What is actually real, and how do we know it? Roy Bhaskar built a philosophy of science arguing that reality runs deeper than what we can observe, with real structures and causes behind the events we see, and made that philosophy the engine of an emancipatory politics. Ken Wilber built a map of the different ways people grow, know, and experience the world. This IAM Research Forum session brings scholars of both traditions, critical realism and integral theory, into direct dialogue.
Leigh Price, who worked directly with Bhaskar and now directs the Roy Bhaskar Centre, walks through his ideas in five stages, from his account of what’s real versus what’s merely observed, through his model of how individuals and society shape each other, to the emancipatory and even spiritual turns his thinking eventually took.
Bruce Alderman, an Associate Director of the Blue Sky Leaders Program at the California Institute of Integral Studies, traces what happened to Wilber’s four-quadrant map, and the many scholars who revised, corrected, and extended it. He then shares his own contribution: a way of reading any big framework by the grammar it’s built on, and a concept called “heno-ontology” for how frameworks like these can hold each other up without any one swallowing the rest.
The two ideas meet directly when Price and Alderman work through a shared example (a set of cutlery) that shows their frameworks converging on the same insight from different directions.
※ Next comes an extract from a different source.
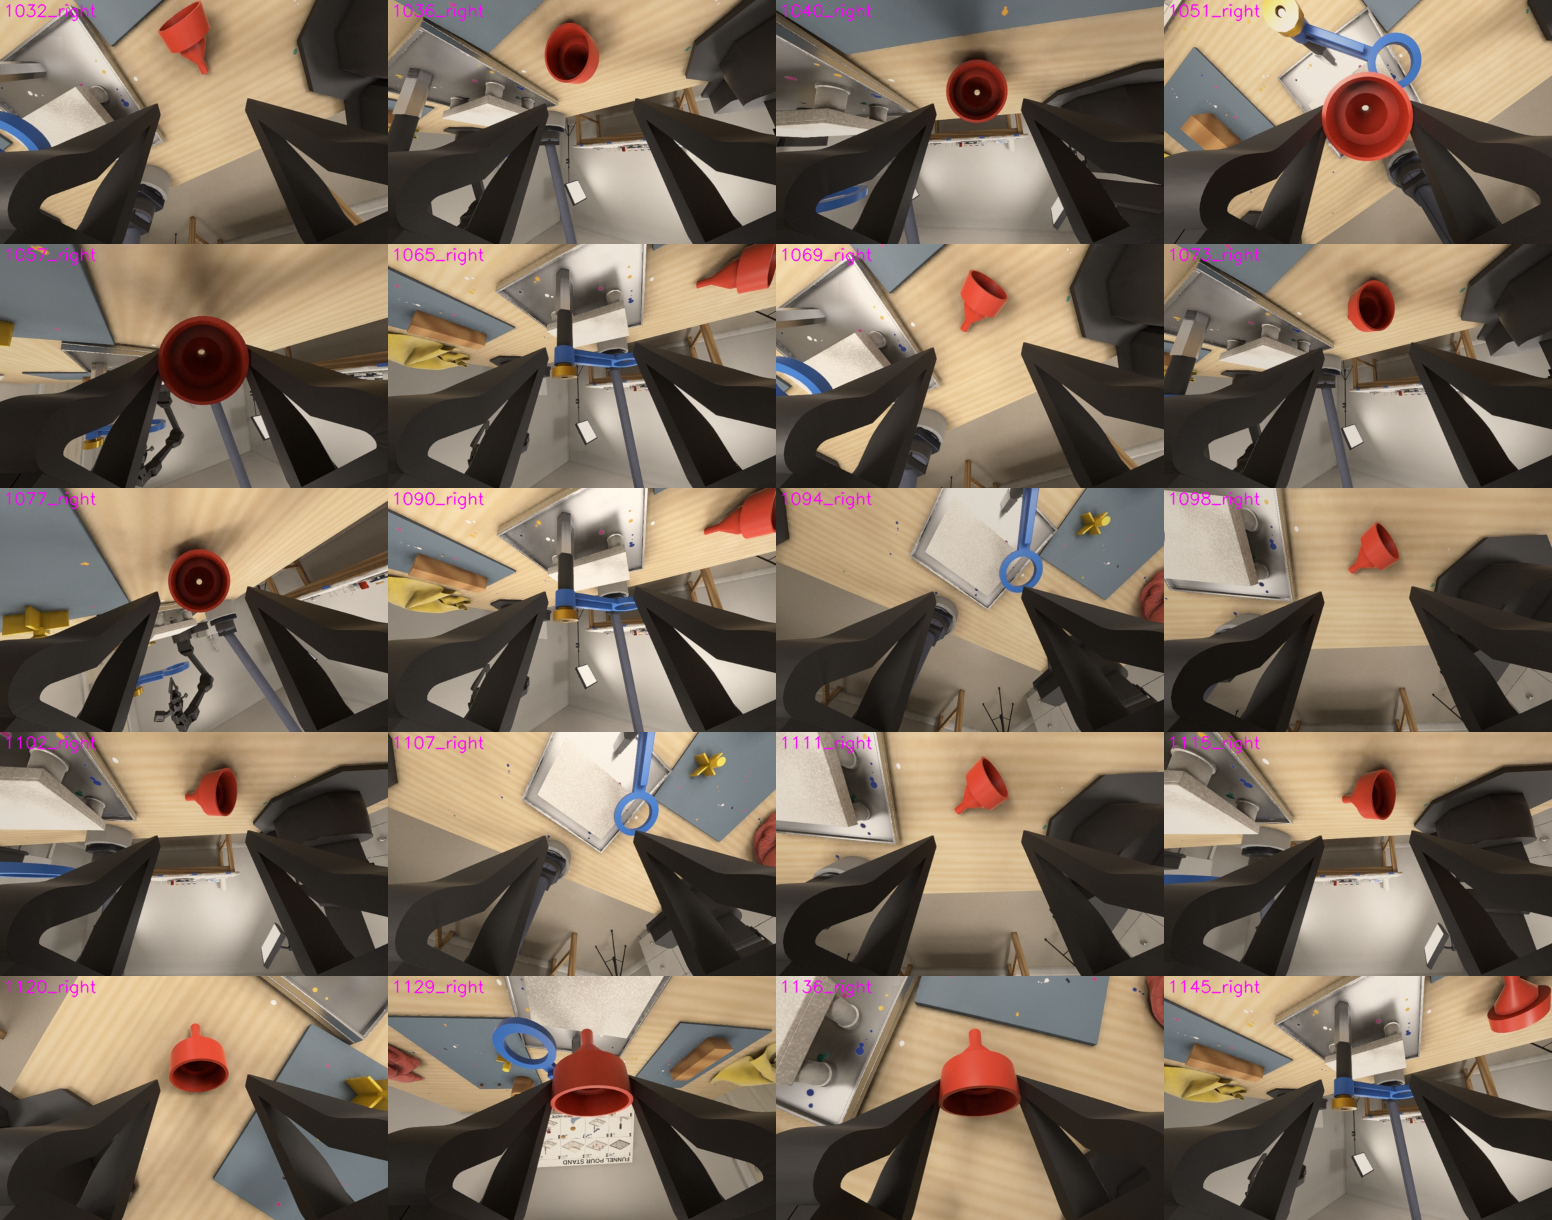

From there the conversation turns to a bigger question: what would it look like for frameworks like these to actually work together, and how do you make ideas this rich usable for people who aren’t scholars.
Timestamps
00:00:00 – Meet the Speakers
00:03:26 – Roy Bhaskar’s Life and the Origins of Critical Realism
00:16:13 – What’s Real vs. What We Observe
00:30:12 – How Individuals and Society Shape Each Other
00:34:03 – The Emancipatory and Spiritual Turns
00:36:56 – Ken Wilber’s Map, and Where People Took It Next
01:00:45 – A Framework for Reading Any Big Idea
01:11:22 – The Two Ideas Meet: A Shared Example
01:16:22 – Can These Frameworks Work Together?